今回の決定は、再入国禁止対象者の大幅な拡大、共和国への送金禁止、「万景峰-92」号をはじめとするすべての朝鮮籍船舶の入港禁止などを定めた前回の不当な措置をさらに拡大強化することによって、朝鮮総聯の公正な活動をより厳しく規制し、在日同胞の祖国往来の自由と初歩的権利をより深刻に侵害するものである。
在日同胞の再入国規制の範囲を拡大することによって、帰国した祖国に住む高齢化した親や兄弟に会う機会をさらに奪うことは、きわめて非人間的かつ非人道的行為である。

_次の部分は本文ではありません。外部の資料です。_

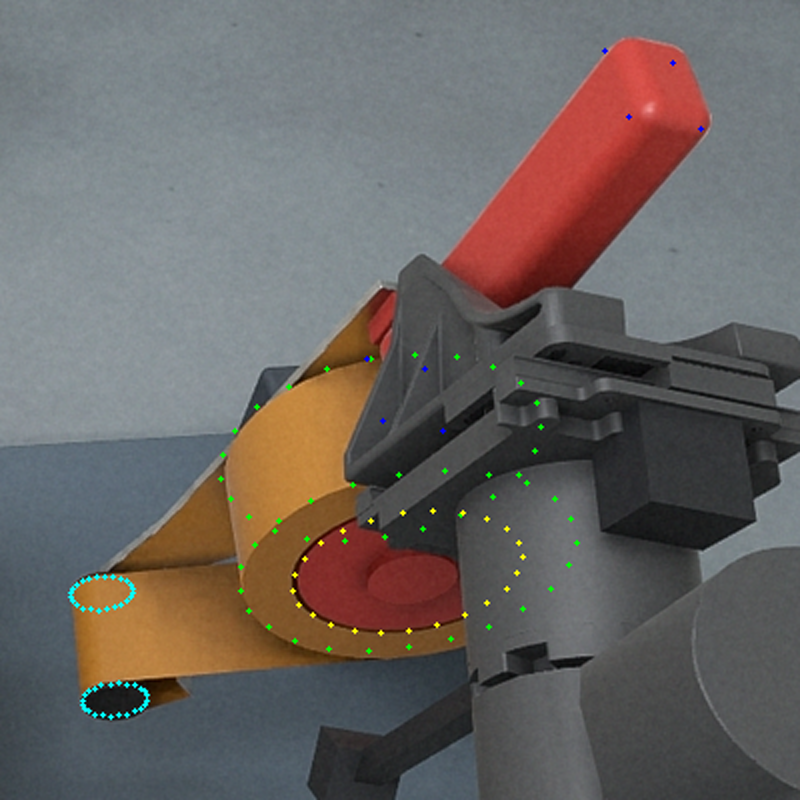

日本が、敗戦後70年の今日に至るまで、植民地支配の犠牲者である在日同胞とその子孫に対し過去を償うどころか、差別・抑圧し続けていることは、世界に類を見ない「人道に反する罪」であり、国際法や戦後の国際常識からしても到底許されることではない。
今回の決定が朝日関係にも重大な影響を及ぶすことは明白である。
日本政府が今年2月に独自の「制裁」を復活・強化し、2014年5月の朝・日ストックホルム合意を一方的に破棄することによって、みずから対話の道を閉ざしたことは周知の事実である。
今回、日本政府が「対話と圧力」といいながらも、米国に追従し、独自の「制裁」措置を拡大強化することは、拉致問題を含む対話の可能性を完全に放棄するに等しい無責任な行為であり、制裁緩和と交渉を求めている人々をも落胆させることになろう。
朝鮮半島と北東アジアの平和と安全が切実に求められている今日、今回の決定は時代の流れに逆行し、朝日両国民の志向と利益に反するものである。
2006年10月の第一次安倍政権による「制裁」実施から10年が経過したが、その間、圧力と制裁がもたらしたものは、朝鮮半島の緊張激化と朝日間の不信と対立の悪循環のみである。
われわれは、安倍政権が朝鮮に対する不当な「制裁」を撤回し、朝鮮総聯に対する政治的弾圧と民族教育に対する不当な差別、在日朝鮮人に対する人権蹂躙を直ちに中止することを強く求める。